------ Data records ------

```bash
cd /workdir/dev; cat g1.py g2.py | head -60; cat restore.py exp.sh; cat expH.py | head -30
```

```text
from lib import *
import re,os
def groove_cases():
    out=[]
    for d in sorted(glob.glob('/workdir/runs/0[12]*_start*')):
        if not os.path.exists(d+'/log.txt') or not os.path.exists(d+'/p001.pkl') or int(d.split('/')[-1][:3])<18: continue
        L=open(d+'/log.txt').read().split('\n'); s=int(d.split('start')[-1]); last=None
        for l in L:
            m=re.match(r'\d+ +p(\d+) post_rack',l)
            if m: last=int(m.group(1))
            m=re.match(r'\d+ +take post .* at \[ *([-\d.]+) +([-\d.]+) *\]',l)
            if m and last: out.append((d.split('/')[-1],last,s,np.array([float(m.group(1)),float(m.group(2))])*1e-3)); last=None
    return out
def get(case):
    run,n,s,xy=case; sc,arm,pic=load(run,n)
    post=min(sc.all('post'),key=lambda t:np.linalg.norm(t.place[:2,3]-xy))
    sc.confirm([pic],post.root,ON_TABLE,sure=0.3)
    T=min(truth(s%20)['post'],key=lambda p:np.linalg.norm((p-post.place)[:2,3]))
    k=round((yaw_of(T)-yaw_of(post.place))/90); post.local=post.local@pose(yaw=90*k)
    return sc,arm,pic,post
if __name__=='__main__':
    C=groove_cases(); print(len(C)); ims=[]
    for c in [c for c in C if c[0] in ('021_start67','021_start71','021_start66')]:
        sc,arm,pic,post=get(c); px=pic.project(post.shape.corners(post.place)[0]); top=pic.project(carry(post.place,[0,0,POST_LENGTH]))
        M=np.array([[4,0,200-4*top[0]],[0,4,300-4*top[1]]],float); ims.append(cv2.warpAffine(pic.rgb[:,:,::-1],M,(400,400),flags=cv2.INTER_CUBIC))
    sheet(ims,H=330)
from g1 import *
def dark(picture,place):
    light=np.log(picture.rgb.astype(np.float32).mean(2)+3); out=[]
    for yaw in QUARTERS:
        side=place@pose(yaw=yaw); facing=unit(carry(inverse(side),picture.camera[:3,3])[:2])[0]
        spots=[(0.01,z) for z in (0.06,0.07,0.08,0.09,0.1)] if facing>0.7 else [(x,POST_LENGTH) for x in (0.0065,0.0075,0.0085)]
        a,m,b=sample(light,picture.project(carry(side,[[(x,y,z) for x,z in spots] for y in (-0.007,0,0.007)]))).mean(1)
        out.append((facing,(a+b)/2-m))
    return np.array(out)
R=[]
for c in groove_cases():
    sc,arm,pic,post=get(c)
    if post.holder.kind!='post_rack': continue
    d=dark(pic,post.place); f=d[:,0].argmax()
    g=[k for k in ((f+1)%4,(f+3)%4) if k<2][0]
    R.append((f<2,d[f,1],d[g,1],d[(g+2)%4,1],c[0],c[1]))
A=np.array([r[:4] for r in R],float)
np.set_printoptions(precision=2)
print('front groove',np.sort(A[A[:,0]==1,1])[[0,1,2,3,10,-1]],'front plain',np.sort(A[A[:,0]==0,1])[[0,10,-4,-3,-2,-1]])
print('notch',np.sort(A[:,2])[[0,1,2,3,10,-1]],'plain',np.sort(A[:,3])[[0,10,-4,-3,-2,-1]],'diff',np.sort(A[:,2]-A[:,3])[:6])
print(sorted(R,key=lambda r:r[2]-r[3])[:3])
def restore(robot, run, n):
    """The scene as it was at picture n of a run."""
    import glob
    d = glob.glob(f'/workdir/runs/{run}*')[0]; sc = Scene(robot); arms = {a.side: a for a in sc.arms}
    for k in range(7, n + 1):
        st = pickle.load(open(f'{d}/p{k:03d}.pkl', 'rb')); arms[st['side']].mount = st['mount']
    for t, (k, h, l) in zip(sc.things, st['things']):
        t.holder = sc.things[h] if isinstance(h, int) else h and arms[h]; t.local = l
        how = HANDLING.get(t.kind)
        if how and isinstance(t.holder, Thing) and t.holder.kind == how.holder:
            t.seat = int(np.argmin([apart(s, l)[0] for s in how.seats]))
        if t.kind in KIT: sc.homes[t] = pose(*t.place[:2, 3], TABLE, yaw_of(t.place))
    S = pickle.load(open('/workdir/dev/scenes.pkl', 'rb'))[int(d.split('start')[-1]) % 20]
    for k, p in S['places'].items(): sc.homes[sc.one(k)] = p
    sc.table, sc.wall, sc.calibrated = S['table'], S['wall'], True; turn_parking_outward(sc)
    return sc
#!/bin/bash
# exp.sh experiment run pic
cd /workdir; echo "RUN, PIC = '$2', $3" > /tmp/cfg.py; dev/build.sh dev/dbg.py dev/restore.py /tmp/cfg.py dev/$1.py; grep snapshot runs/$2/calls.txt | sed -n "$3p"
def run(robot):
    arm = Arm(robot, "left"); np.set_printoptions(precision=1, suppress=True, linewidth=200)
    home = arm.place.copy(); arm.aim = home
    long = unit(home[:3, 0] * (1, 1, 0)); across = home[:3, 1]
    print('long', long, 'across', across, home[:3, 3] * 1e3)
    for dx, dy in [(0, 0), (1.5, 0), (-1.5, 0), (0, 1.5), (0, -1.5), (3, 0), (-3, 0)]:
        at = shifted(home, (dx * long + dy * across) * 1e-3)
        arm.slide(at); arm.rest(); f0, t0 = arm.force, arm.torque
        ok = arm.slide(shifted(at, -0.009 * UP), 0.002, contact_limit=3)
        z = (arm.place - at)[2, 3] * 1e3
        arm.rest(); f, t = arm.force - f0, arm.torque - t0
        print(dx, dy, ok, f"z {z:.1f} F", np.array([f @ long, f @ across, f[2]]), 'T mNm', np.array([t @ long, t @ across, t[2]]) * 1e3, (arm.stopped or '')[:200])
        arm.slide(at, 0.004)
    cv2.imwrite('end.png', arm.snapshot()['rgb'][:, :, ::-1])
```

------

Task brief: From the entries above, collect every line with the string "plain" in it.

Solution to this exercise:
print('front groove',np.sort(A[A[:,0]==1,1])[[0,1,2,3,10,-1]],'front plain',np.sort(A[A[:,0]==0,1])[[0,10,-4,-3,-2,-1]])
print('notch',np.sort(A[:,2])[[0,1,2,3,10,-1]],'plain',np.sort(A[:,3])[[0,10,-4,-3,-2,-1]],'diff',np.sort(A[:,2]-A[:,3])[:6])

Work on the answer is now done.